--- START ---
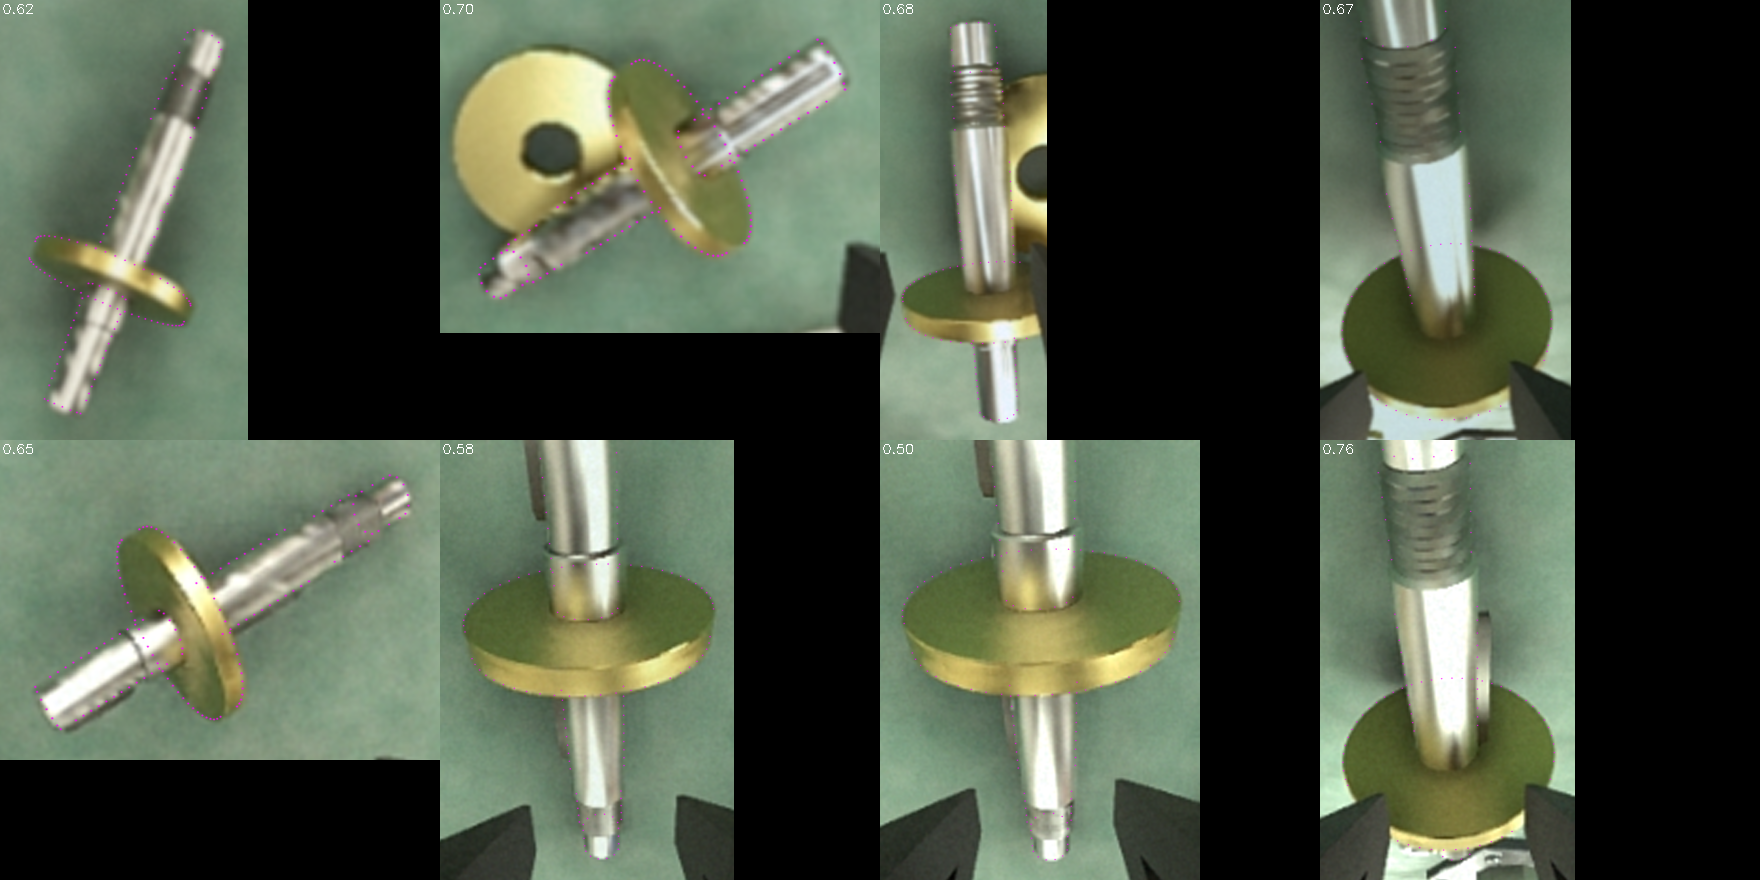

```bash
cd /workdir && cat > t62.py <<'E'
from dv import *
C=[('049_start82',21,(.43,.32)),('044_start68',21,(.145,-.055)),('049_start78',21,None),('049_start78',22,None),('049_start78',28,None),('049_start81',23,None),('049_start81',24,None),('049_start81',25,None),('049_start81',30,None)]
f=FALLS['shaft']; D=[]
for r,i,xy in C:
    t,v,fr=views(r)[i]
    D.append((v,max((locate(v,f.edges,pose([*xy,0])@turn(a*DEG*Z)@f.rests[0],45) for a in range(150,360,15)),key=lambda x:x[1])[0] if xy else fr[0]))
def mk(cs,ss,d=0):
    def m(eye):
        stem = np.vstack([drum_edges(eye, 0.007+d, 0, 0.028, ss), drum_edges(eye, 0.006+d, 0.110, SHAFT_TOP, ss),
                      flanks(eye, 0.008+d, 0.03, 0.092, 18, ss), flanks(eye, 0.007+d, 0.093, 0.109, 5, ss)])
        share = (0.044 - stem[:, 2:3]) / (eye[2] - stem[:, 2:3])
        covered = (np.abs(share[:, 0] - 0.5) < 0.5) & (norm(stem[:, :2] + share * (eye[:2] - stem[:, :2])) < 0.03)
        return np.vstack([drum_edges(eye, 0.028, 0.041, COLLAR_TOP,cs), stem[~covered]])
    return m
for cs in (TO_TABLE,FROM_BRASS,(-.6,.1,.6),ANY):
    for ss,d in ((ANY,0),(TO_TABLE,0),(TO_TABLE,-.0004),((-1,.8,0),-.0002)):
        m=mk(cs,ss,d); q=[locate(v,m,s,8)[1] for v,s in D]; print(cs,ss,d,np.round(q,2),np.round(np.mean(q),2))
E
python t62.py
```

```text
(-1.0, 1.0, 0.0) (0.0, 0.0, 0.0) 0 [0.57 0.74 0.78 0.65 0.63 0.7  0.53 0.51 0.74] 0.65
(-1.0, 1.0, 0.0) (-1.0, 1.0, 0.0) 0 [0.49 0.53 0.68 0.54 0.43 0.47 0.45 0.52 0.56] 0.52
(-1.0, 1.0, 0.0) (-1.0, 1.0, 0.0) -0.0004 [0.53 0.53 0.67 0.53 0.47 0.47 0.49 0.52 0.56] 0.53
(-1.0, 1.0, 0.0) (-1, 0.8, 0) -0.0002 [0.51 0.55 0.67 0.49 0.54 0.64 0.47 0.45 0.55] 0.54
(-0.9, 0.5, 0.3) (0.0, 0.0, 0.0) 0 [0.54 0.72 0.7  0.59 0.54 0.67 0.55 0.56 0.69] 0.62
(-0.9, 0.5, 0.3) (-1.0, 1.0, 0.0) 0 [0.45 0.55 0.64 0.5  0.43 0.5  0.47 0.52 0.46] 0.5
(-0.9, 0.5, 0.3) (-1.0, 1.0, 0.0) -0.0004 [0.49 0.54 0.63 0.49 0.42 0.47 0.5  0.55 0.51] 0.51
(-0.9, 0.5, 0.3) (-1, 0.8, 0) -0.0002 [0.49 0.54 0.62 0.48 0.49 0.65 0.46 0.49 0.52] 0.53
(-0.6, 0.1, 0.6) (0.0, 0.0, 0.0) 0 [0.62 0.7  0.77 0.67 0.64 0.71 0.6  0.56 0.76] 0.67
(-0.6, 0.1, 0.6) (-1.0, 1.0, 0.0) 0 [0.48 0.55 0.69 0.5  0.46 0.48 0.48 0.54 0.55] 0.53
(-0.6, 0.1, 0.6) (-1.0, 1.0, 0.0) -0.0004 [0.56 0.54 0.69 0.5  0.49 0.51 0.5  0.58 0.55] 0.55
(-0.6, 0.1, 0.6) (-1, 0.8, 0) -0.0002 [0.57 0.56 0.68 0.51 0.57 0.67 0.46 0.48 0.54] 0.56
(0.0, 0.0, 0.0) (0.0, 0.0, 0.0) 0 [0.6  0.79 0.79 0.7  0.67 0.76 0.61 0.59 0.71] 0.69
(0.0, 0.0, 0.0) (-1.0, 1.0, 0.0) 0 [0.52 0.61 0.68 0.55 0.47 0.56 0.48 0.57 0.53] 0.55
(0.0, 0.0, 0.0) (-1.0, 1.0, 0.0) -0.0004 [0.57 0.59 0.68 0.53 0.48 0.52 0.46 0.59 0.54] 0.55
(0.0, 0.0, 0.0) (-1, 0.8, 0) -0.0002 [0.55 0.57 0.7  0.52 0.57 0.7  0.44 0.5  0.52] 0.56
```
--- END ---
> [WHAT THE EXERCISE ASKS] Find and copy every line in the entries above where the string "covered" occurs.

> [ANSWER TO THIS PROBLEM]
        covered = (np.abs(share[:, 0] - 0.5) < 0.5) & (norm(stem[:, :2] + share * (eye[:2] - stem[:, :2])) < 0.03)
        return np.vstack([drum_edges(eye, 0.028, 0.041, COLLAR_TOP,cs), stem[~covered]])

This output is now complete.